The (Other) October Crisis

A new book revisits one of Canada’s most traumatic and telling moments

Model Behaviour

A Haida village as seen in a windy city

Liberal Interpretations

Making sense of Justin Trudeau and his party

Back to Back to the Land

A young novelist cleverly reimagines the draft dodger era

Joyce Kline

Once We Had a Country

Robert McGill

Knopf Canada

394 pages, softcover

ISBN: 9780307361202

Spoiler alert: Robert McGill’s beautifully crafted second novel is a shape shifter. One minute it is a universal coming-of-age story full of astute character observations and sly social comment; the next, a mystery novel teeter-tottering between rural Ontario and war-torn Laos. Defying easy categorization, Once We Had a Country somehow manages to turn the struggles of a commune of well-intentioned but woefully inexperienced American draft dodgers into a novel that defines what it means to be Canadian in the most Canadian way possible—by observing Americans.

If you were, or were raised by, or even were neighbour to, an American “back-to-the-lander” anywhere in rural 1970s Canada, you will get a kick out of this book.
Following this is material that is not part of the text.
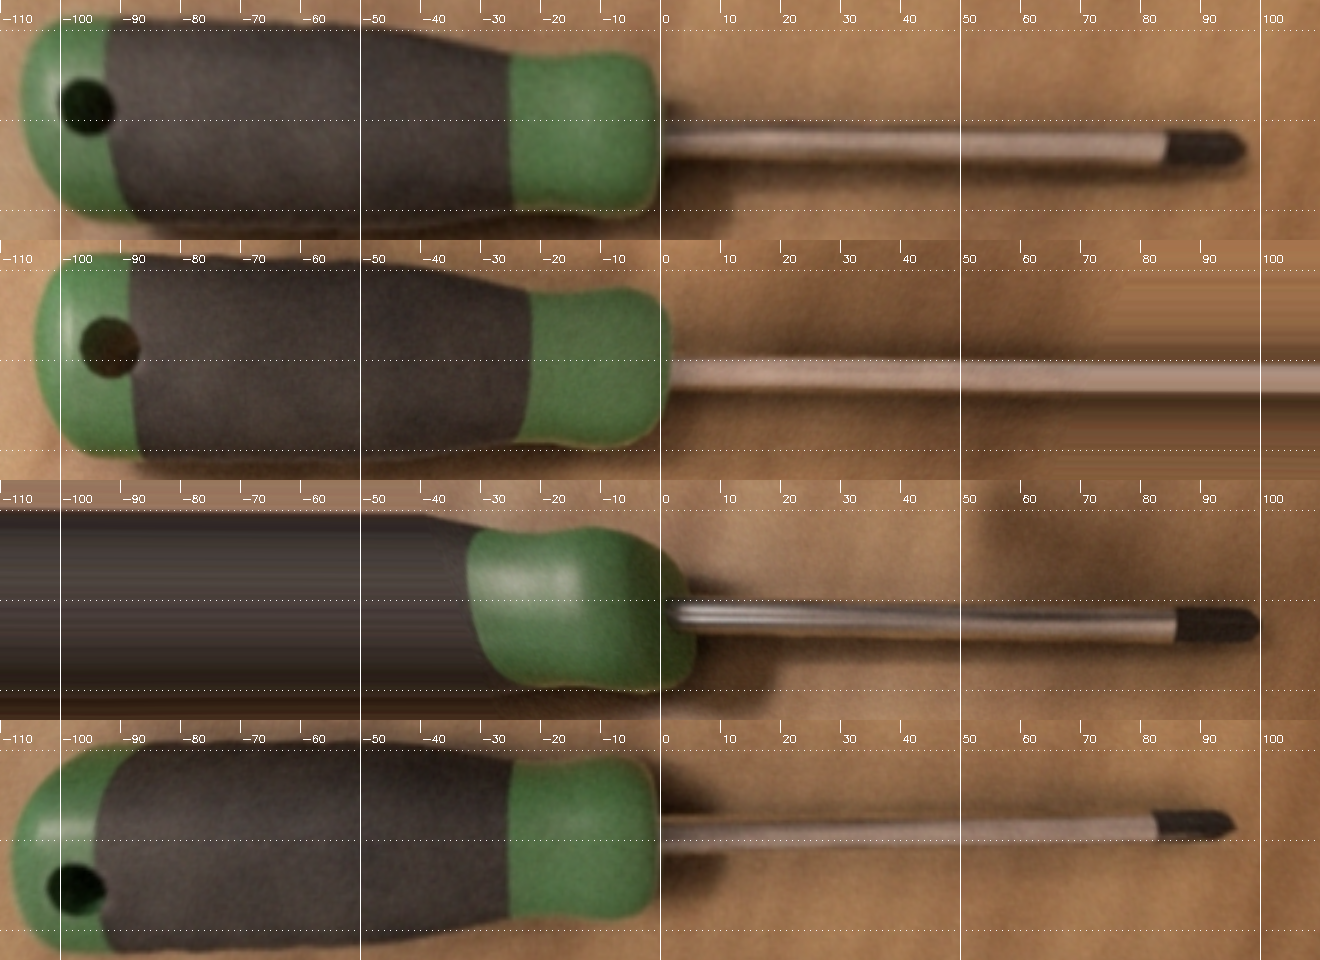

It is all there: the youthful idealism, juvenile rebellion and near–catastrophic naiveté of the hippie era. Luckily, McGill never stoops to beads and bell-bottoms cliché. As a result, his unflinching insights into the Canadian immigrant experience, American imperialism, television’s soporific mind bath and the nature of martyrdom brilliantly illuminate a crucial turning point in our history.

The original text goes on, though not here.